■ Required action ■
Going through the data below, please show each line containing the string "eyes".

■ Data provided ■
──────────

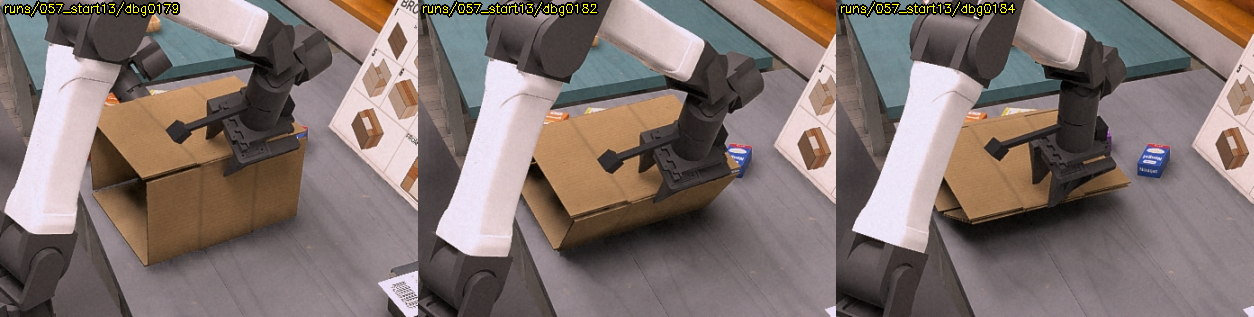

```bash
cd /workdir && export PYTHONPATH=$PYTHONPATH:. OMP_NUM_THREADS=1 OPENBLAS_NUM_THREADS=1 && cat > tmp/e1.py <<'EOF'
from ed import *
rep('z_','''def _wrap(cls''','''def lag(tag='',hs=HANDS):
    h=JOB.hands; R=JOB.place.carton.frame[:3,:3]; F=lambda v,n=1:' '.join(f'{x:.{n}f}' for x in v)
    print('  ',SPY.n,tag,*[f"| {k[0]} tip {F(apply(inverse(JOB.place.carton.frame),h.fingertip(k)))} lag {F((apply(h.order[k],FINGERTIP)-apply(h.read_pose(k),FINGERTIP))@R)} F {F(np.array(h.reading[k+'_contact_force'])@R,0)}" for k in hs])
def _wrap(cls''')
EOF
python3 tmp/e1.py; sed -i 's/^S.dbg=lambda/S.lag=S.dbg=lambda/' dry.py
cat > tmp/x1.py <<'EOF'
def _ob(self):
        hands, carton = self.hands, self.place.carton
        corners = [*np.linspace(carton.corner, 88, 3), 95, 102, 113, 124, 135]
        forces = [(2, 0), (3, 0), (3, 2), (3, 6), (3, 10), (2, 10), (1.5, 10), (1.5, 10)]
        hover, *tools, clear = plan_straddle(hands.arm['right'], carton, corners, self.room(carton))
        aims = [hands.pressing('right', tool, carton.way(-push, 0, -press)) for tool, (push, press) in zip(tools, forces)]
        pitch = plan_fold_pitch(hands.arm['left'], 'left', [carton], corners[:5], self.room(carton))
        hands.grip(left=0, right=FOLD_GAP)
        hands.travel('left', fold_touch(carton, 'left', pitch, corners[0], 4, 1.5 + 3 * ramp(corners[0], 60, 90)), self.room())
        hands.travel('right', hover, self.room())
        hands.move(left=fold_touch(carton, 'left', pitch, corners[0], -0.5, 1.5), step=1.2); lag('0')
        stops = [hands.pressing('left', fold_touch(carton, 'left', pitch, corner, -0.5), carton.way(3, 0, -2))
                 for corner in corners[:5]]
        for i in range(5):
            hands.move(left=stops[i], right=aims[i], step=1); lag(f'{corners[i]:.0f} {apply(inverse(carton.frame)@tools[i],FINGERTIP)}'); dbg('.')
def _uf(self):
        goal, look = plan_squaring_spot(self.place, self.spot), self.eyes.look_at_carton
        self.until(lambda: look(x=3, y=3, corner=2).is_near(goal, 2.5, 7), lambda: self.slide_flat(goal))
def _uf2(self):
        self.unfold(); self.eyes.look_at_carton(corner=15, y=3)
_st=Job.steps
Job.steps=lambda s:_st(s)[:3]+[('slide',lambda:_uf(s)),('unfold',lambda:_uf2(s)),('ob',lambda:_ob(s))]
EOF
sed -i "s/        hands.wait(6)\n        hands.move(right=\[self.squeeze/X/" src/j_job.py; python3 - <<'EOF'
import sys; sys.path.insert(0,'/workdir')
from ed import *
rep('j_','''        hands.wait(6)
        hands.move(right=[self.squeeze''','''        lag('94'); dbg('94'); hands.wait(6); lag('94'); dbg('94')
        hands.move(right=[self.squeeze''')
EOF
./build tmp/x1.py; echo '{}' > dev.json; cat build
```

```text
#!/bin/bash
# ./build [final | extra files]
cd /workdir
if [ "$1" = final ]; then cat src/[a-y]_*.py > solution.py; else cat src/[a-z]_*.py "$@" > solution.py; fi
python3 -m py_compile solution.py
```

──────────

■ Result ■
        goal, look = plan_squaring_spot(self.place, self.spot), self.eyes.look_at_carton
        self.unfold(); self.eyes.look_at_carton(corner=15, y=3)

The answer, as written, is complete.